MP-SP investiga ampliação do horário do Metrô aos sábados na capital paulista
O Ministério Público de São Paulo (MP-SP) deu início a uma investigação formal para examinar a viabilidade de estender o horário de operação do sistema metroferroviário na capital, com foco especial no funcionamento ininterrupto durante os fins de semana. O inquérito civil, instaurado em janeiro deste ano, busca apurar se é possível ampliar permanentemente o serviço, especialmente aos sábados, atendendo a uma demanda crescente de passageiros.
Representação política motiva abertura do processo
A apuração foi desencadeada por uma representação encaminhada pela deputada federal Erika Hilton (PSOL), que destacou um ponto específico: a redução do horário de operação do transporte sobre trilhos de sábado para domingo no período pós-pandemia. Antes, o encerramento ocorria às 1h do domingo; atualmente, o sistema para de funcionar à meia-noite.
Segundo a argumentação apresentada, essa mudança tem causado prejuízos significativos aos usuários que dependem do transporte público durante a madrugada. O problema se agrava nos fins de semana, quando atividades culturais, de lazer e setores como bares, restaurantes, eventos e turismo se intensificam, exigindo maior mobilidade urbana.
Promotor responsável e solicitação de dados técnicos
O inquérito está sendo conduzido pelo promotor Moacir Tonani Júnior, da 6ª Promotoria de Justiça de Habitação e Urbanismo. Como parte das diligências, o MP-SP solicitou dados técnicos detalhados ao Metrô, à CPTM e às concessionárias privadas ViaQuatro e ViaMobilidade.
As informações requisitadas incluem estudos sobre a ampliação contínua do horário, número de passageiros circulando entre 0h e 1h no período de 2014 a 2020, além de dados sobre testes recentes de funcionamento ininterrupto. O objetivo é avaliar a viabilidade operacional e os impactos dessa possível mudança.
Resistência das operadoras e argumentos técnicos
Em suas respostas preliminares, as companhias e concessionárias do sistema metroferroviário alegam que a ampliação permanente do horário não seria viável por razões técnicas e operacionais. Elas destacam a importância da chamada madrugada técnica, período essencial para a realização de manutenções em vias, sistemas de sinalização, energia, telecomunicações, estações, equipamentos e trens.
As operadoras também afirmam que não existem estudos específicos sobre a ampliação contínua e que o sistema não foi originalmente projetado para funcionar de forma ininterrupta. Atualmente, há flexibilidade apenas para operações especiais, realizadas em eventos de grande porte, com planejamento e recursos adicionais.
Testes experimentais e operação durante o Carnaval
Apesar das resistências, o Metrô iniciou em dezembro um período de testes com funcionamento ininterrupto nas Linhas 1-Azul, 2-Verde e 3-Vermelha nas madrugadas de sábado para domingo. A iniciativa, em caráter experimental, tem como objetivo analisar a demanda potencial, a viabilidade técnica e operacional, além de possíveis ajustes.

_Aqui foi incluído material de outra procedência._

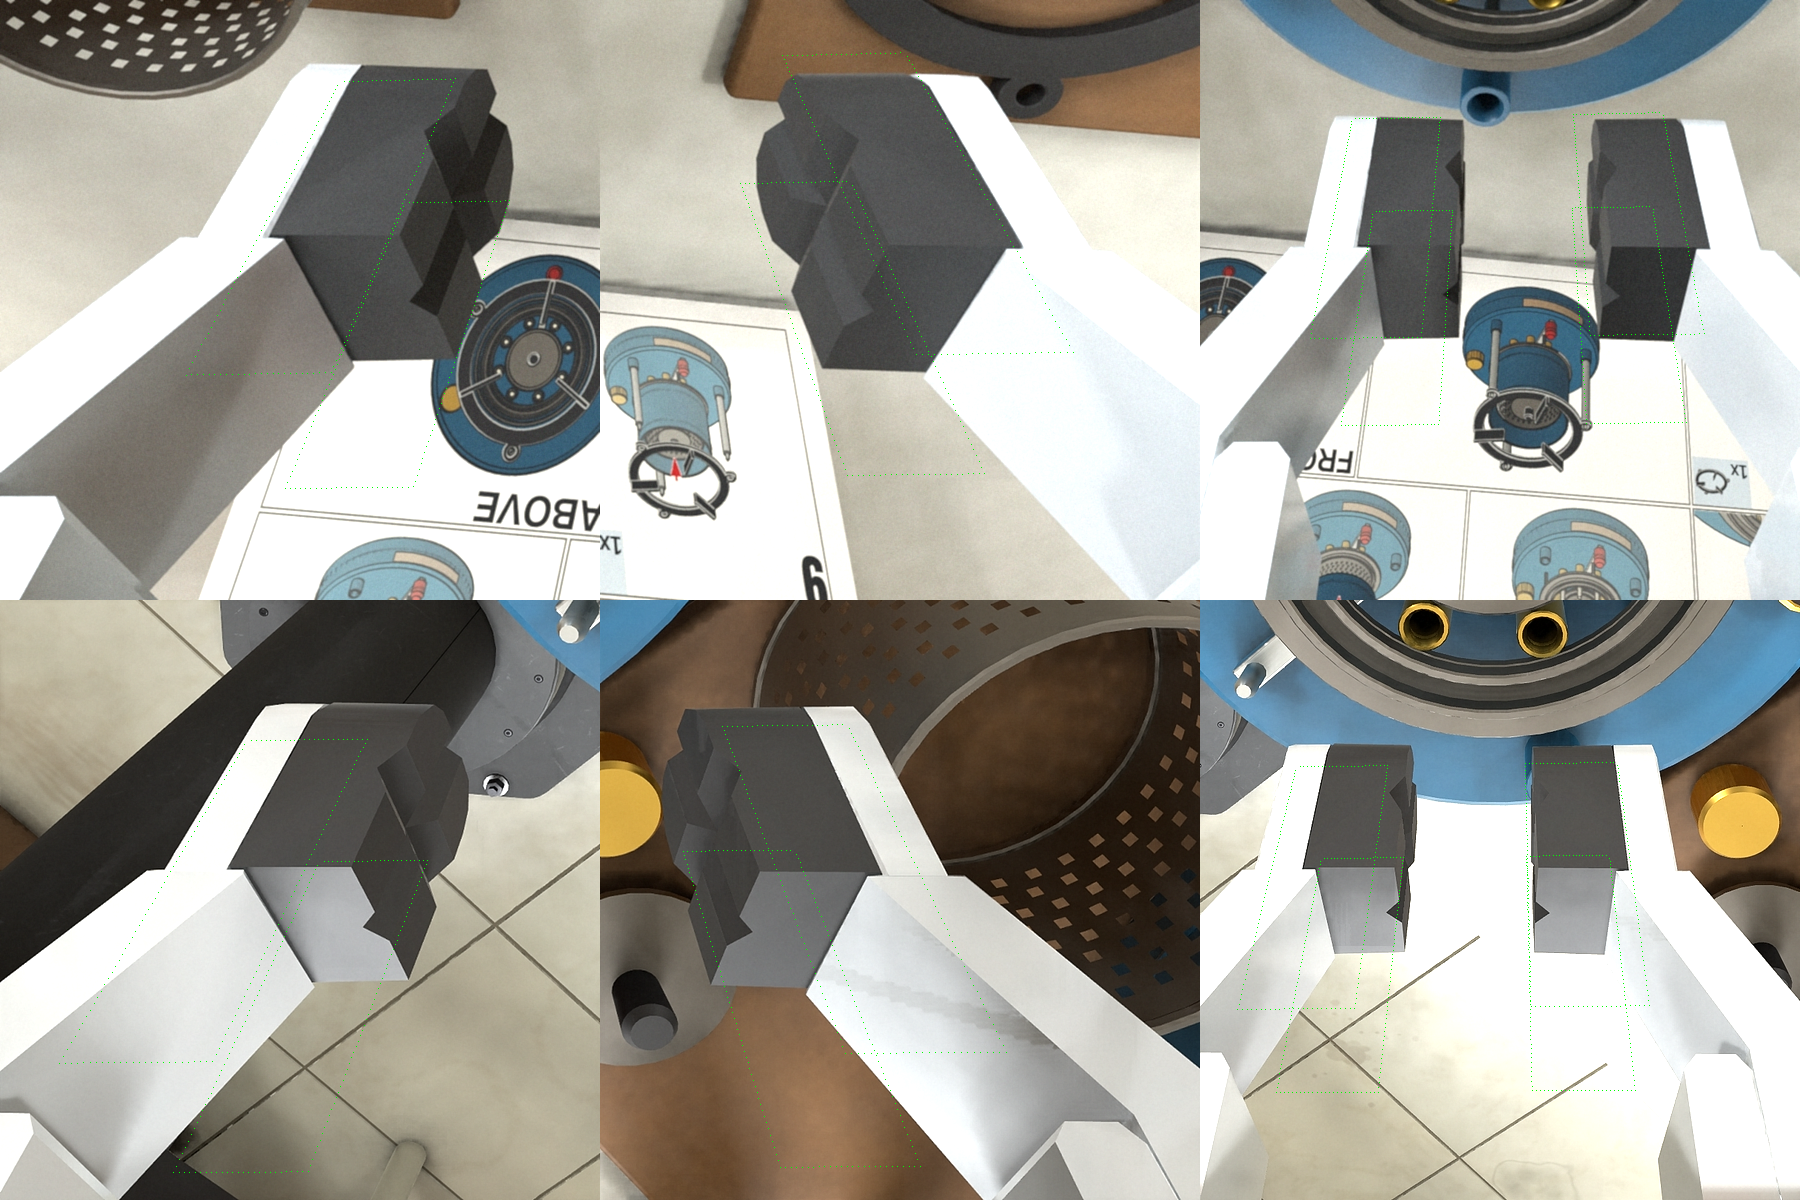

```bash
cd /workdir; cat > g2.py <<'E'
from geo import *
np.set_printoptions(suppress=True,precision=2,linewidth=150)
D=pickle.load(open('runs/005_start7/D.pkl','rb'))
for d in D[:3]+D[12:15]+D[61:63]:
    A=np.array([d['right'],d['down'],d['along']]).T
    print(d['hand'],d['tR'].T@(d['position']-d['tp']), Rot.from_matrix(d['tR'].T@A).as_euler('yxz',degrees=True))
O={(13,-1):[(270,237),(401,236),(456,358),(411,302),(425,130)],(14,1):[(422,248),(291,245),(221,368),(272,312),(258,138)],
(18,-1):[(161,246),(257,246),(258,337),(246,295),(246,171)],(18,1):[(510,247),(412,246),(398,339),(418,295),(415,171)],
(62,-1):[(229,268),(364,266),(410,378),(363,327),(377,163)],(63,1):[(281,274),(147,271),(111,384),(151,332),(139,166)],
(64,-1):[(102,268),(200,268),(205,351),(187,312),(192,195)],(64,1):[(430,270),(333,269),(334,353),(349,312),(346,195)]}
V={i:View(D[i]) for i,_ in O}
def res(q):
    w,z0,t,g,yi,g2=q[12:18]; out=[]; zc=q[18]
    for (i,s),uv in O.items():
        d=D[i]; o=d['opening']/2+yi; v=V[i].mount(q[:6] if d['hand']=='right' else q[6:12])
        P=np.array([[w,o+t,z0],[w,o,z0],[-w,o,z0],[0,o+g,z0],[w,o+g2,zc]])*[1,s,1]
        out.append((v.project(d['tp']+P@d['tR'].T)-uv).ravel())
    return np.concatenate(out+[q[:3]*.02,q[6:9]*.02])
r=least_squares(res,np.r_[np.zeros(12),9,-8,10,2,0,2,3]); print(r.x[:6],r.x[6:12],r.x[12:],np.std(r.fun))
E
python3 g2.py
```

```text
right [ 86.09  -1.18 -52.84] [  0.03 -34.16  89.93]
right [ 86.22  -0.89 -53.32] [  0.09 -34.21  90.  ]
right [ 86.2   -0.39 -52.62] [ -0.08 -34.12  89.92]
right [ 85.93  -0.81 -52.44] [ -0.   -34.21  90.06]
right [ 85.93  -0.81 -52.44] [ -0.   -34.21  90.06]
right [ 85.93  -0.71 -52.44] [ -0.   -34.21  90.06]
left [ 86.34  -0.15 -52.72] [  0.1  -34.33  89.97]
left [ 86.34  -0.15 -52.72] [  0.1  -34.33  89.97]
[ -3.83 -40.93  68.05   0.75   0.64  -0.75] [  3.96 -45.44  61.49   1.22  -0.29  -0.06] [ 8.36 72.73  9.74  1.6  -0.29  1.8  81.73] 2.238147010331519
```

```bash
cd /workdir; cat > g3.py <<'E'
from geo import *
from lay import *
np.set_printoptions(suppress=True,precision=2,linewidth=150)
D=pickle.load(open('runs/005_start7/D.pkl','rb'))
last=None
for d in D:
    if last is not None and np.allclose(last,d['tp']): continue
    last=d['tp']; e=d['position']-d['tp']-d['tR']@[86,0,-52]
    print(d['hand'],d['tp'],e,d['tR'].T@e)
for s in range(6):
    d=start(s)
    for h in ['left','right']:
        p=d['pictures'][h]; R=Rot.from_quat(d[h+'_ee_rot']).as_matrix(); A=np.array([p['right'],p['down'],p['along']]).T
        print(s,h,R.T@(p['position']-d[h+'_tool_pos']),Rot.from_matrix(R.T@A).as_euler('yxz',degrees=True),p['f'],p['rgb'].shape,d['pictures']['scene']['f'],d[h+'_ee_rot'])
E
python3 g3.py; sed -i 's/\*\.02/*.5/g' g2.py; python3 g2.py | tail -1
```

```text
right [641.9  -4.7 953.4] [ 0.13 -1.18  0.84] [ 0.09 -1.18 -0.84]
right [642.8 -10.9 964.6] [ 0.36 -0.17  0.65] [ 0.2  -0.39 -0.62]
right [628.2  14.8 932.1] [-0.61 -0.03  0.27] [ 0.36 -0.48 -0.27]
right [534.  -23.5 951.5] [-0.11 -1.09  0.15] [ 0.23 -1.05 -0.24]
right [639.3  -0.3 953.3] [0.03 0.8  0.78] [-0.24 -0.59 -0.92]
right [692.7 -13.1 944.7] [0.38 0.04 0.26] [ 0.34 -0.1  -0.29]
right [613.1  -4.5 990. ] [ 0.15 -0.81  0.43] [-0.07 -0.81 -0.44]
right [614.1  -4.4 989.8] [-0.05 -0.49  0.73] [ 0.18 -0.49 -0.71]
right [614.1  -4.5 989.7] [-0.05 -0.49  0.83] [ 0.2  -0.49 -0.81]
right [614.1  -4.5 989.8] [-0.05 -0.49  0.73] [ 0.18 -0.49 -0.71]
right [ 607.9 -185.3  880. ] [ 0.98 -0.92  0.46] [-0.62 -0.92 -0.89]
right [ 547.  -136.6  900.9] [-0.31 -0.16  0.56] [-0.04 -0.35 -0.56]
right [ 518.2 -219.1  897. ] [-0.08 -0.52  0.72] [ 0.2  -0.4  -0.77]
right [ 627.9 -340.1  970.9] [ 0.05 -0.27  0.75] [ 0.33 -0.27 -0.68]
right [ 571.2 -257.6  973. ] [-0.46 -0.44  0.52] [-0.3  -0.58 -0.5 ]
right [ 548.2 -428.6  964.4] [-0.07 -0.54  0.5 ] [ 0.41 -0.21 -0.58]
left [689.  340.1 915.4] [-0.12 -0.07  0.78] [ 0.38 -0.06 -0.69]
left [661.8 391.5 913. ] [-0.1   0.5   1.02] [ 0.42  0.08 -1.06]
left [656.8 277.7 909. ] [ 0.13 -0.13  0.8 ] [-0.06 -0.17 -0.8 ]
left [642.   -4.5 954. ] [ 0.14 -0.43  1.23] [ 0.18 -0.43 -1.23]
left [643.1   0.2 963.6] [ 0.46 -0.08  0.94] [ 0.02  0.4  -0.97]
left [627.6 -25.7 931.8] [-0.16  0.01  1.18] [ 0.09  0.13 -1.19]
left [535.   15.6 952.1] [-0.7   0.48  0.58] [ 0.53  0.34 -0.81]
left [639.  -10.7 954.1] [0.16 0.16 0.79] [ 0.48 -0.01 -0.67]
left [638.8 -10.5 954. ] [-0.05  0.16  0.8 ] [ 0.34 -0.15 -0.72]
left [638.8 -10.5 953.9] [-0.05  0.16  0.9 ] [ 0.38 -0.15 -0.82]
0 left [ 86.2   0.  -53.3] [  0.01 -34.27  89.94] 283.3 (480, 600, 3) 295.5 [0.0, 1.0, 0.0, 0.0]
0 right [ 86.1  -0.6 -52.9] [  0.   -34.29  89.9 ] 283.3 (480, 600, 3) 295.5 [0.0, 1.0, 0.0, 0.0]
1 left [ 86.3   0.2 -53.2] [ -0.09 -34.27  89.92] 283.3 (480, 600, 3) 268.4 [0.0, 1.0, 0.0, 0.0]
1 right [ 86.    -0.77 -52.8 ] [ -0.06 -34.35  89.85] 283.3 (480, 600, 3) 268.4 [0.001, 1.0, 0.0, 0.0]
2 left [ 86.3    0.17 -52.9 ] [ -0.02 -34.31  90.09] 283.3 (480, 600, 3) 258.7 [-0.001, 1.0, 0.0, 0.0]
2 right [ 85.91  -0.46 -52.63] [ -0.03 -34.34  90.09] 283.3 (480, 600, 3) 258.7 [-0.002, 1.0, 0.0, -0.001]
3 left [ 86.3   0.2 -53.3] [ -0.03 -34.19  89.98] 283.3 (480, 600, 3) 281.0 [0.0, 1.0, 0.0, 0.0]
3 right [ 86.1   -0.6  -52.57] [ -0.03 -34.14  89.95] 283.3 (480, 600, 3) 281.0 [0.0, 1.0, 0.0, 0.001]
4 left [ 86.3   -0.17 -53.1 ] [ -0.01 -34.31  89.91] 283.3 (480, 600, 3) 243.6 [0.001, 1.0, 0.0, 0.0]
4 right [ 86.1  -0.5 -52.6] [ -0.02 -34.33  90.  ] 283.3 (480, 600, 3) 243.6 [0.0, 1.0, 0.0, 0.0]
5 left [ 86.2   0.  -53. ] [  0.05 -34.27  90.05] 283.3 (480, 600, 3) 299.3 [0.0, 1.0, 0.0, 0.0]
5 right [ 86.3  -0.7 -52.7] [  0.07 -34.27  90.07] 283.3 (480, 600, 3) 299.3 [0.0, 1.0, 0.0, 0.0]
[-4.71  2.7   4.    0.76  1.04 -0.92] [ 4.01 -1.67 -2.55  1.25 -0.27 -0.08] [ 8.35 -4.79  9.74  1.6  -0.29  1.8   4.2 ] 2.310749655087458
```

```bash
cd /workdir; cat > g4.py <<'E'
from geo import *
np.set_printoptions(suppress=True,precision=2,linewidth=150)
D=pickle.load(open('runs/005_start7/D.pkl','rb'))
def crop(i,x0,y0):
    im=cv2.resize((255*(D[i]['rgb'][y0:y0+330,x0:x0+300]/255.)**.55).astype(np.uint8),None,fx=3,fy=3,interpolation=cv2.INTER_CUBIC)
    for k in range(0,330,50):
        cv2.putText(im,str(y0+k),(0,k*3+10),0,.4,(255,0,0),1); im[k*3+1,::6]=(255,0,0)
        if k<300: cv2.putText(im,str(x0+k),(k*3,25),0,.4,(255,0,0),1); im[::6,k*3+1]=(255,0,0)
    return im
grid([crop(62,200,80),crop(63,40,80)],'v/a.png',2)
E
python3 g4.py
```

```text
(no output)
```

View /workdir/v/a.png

Durante o Carnaval, o sistema também funcionará por 24 horas para atender os foliões. Haverá operação ininterrupta de sexta-feira (13) até segunda-feira (16), com ônibus gratuitos partindo das estações Tietê e Barra Funda para o Sambódromo do Anhembi.
Posicionamento das autoridades e próximos passos
Em nota, a Secretaria dos Transportes Metropolitanos (STM) afirmou que o Metrô e a CPTM foram notificados e prestarão todos os esclarecimentos necessários ao Ministério Público. A STM ressaltou que o funcionamento do sistema é definido com base em critérios técnicos e operacionais, incluindo as janelas de manutenção, inspeção e testes.
As concessionárias ViaQuatro e ViaMobilidade, que administram as Linhas 4, 5, 8 e 9, também informaram que foram notificadas e prestarão os esclarecimentos cabíveis. Elas destacam que a operação segue critérios técnicos alinhados com os órgãos reguladores.
O inquérito civil do MP-SP continua em andamento, com a coleta de dados e análises que poderão influenciar futuras decisões sobre o horário de funcionamento do transporte sobre trilhos em São Paulo. A investigação representa um passo importante na discussão sobre a modernização e a ampliação dos serviços de mobilidade urbana na maior cidade do país.